オダギリ:すごく作品に誠意を持って真面目に取り組むし、その姿勢に好感が持てて尊敬もしている存在です。今の若い世代って、1分待ち時間があるとすぐに携帯を見ちゃうでしょ(笑)?別にいいんだけど、その都度現実に戻されちゃって作品から離れていく気がするんですよね。池松くんは携帯も台本も現場に持ち込まない。それは覚悟ですよ。作品に向かう覚悟。その辺りは、同世代でも頭ひとつ抜けているんじゃないかと思いますよ。

――池松さんへの「オリバーな犬、 (Gosh!!) このヤロウ」の出演オファーは、『アジアの天使』後だったのでしょうか。

オダギリ:『アジアの天使』での芝居のやり取りの中で、池松くんとなら面白い遊びができるという確信を得られて、撮影の後半に池松くんに1話の台本を読んでもらい、もし興味が持てたら参加して欲しいと伝えました。

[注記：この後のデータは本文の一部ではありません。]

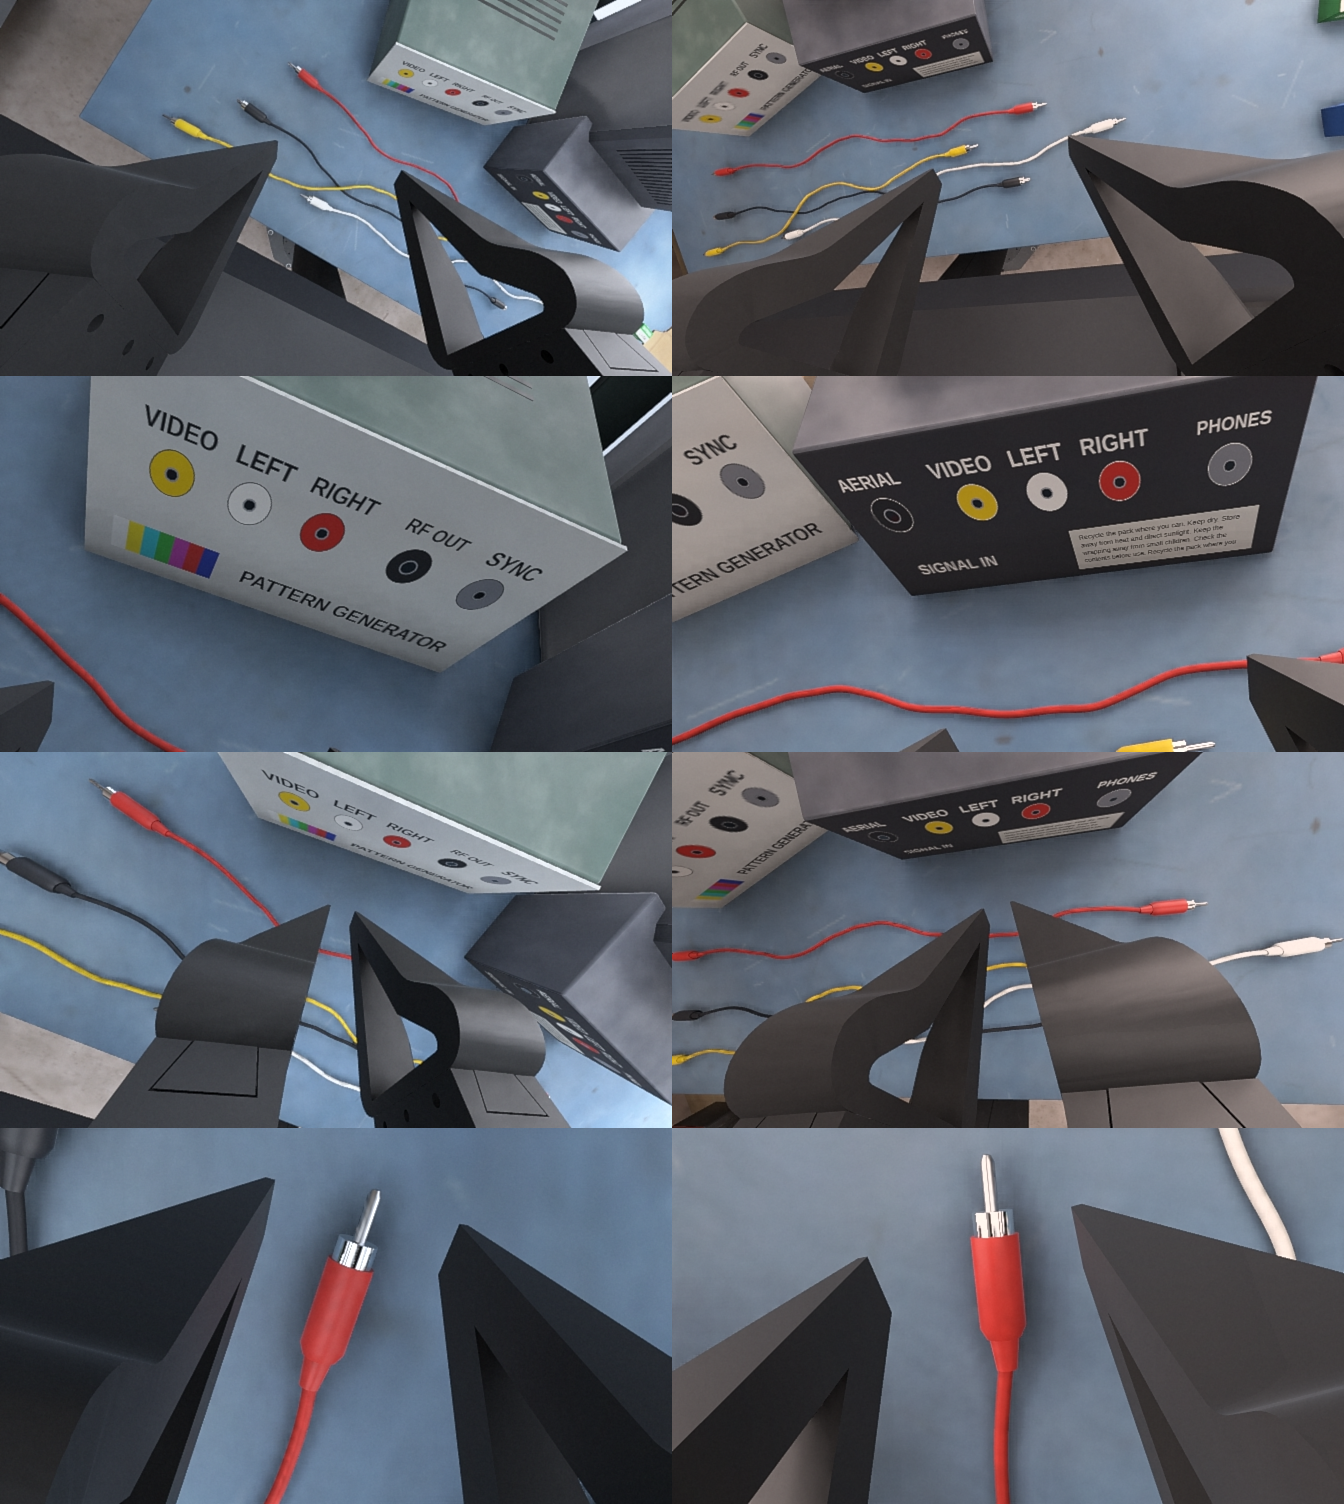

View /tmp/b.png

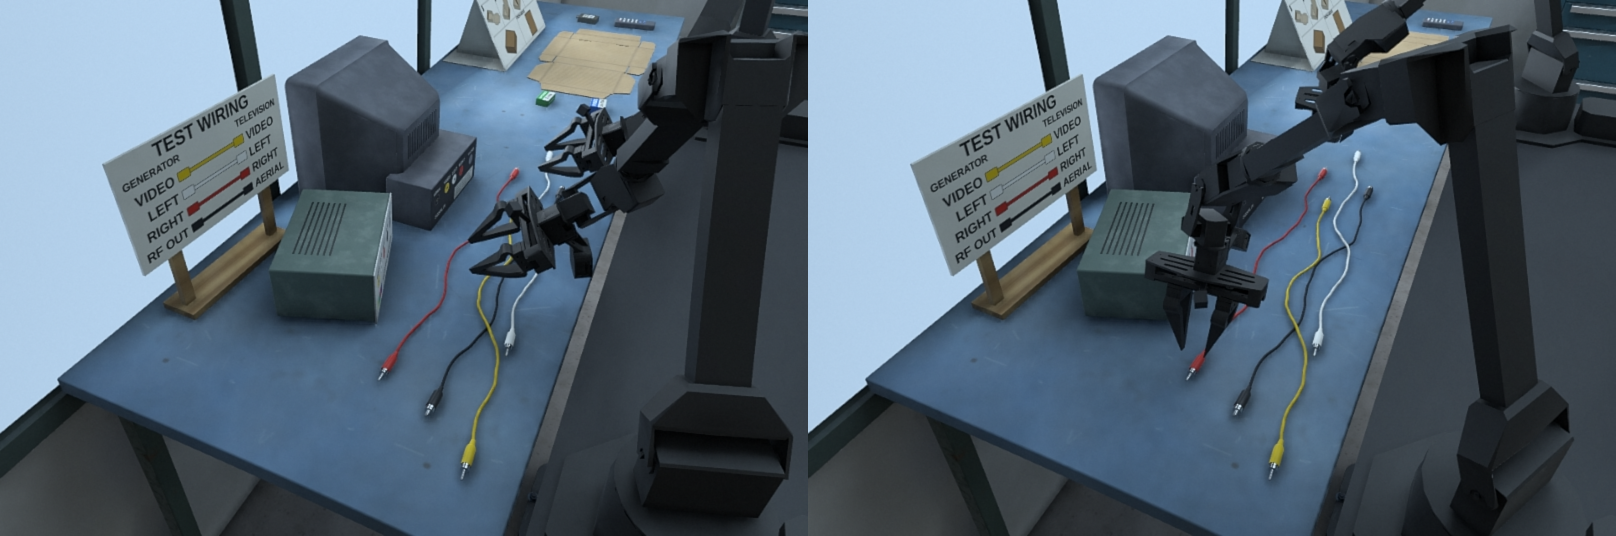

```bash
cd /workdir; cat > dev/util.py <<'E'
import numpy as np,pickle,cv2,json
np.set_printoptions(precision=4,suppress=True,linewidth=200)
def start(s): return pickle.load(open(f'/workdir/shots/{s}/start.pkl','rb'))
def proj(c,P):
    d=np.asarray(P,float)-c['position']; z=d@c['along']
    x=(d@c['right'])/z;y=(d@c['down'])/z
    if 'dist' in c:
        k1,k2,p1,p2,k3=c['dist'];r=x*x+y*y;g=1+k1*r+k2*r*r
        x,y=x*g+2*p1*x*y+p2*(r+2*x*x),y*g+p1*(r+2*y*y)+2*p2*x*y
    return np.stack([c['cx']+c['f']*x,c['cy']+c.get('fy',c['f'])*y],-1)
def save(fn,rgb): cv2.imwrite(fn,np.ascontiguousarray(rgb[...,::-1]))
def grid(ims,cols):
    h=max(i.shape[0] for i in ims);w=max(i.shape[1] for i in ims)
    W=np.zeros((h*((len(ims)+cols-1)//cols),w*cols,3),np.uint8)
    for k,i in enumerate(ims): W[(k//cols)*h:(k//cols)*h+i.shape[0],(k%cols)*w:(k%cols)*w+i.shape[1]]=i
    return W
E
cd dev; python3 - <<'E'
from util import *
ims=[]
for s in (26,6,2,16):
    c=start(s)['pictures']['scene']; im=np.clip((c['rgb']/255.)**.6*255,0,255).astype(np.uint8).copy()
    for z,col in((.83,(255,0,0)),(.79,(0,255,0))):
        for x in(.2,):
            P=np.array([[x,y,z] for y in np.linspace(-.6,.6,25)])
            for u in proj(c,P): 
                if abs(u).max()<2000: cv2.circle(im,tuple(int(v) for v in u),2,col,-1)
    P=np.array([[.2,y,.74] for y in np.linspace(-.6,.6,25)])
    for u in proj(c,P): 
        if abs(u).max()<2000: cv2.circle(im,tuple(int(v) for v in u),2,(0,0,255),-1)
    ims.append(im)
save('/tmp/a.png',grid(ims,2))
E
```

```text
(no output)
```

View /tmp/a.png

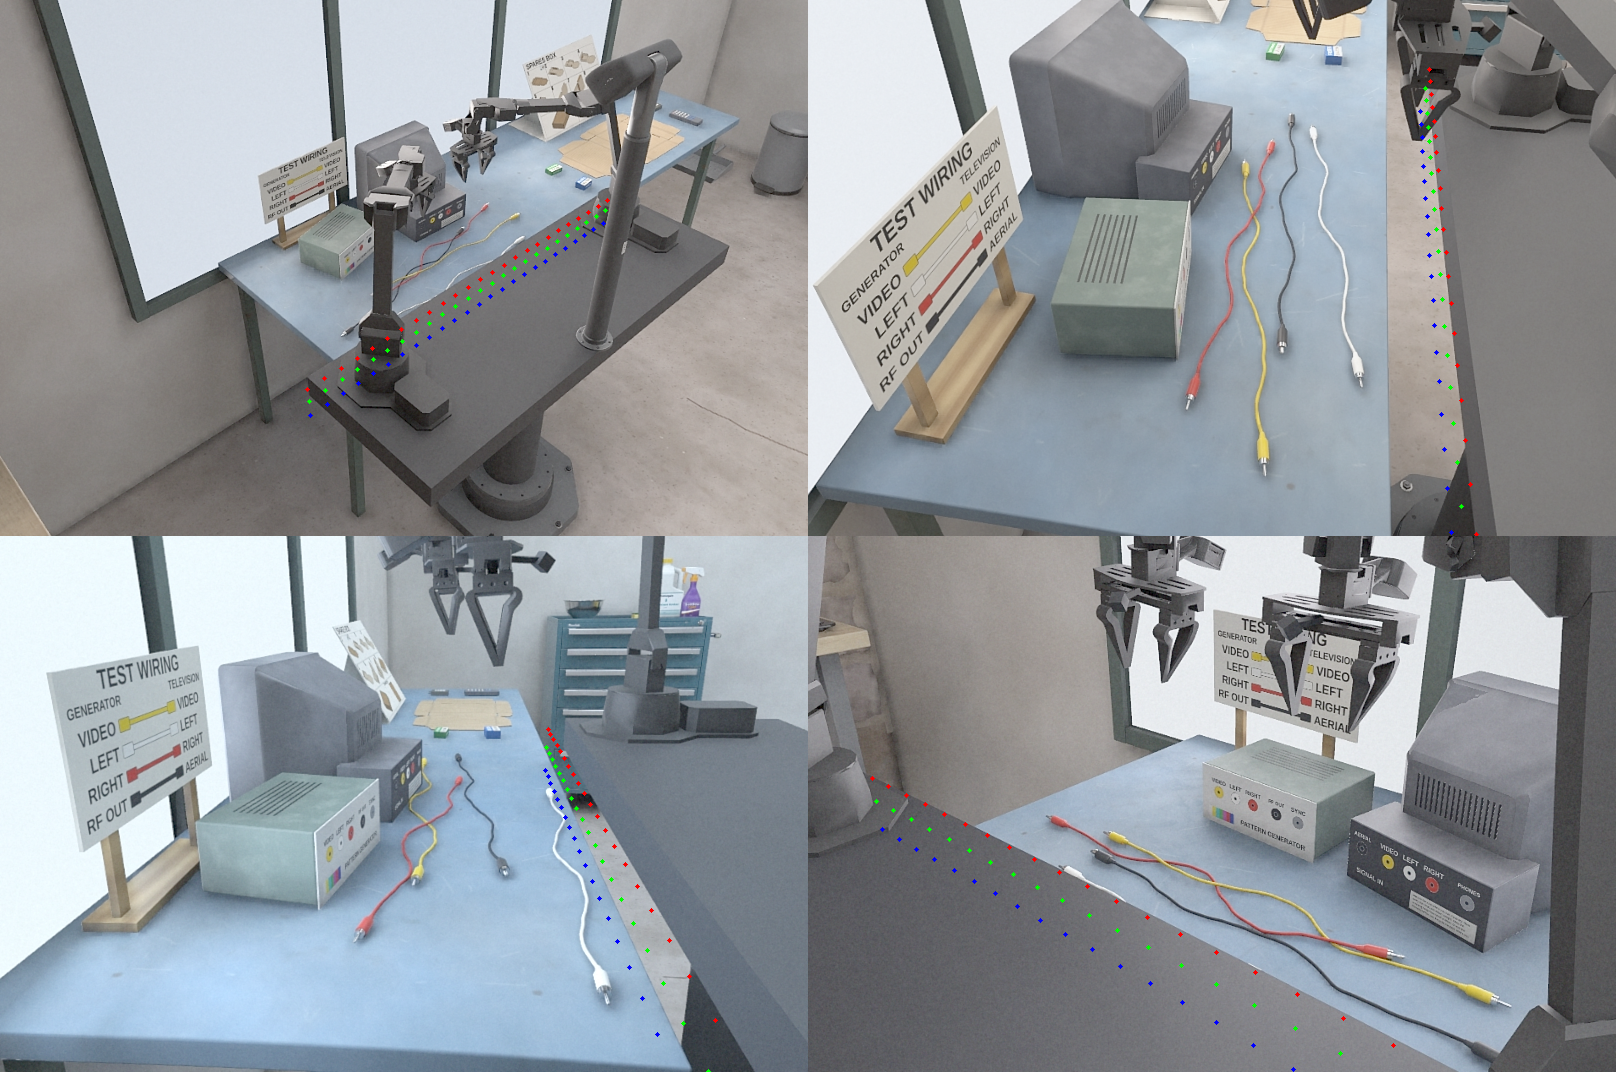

池松:やっぱり、オダギリさんが『ある船頭の話』(’19年、オダギリジョー監督)の後に何を撮るかというのはみんなが気になっていたと思います。そんななか、韓国での撮影期間に飲みながら「こういうテレビドラマをやろうと思ってる」というお話をうかがって。コロナ禍で世界がどうなるか分からない状況だったのにもかかわらず、その時オダギリさんがとても楽しそうに、ゲラゲラ笑いながらものづくりについて語っていたことが、ものすごく印象的でした。

オダギリ:(笑)。

池松:「オダギリさんはやっぱり変わっているなぁ」と思いながら一緒にゲラゲラ笑っていたのですが(笑)、台本を読んだときに「なぜこういったところに至るか?」を僕なりに想像できましたし、オダギリさんの圧倒的な独自性と性質がそうさせていると感じました。オダギリさんがやるということに意味があって、他の人がやったら、おそらく失敗すると思います。そのギリギリのラインを選択しているのもオダギリさんらしいなと感じましたし、これで打って出ようという覚悟を感じました。読み終わって直ぐに、「僕で良ければ是非やらせて下さい」とお伝えしました。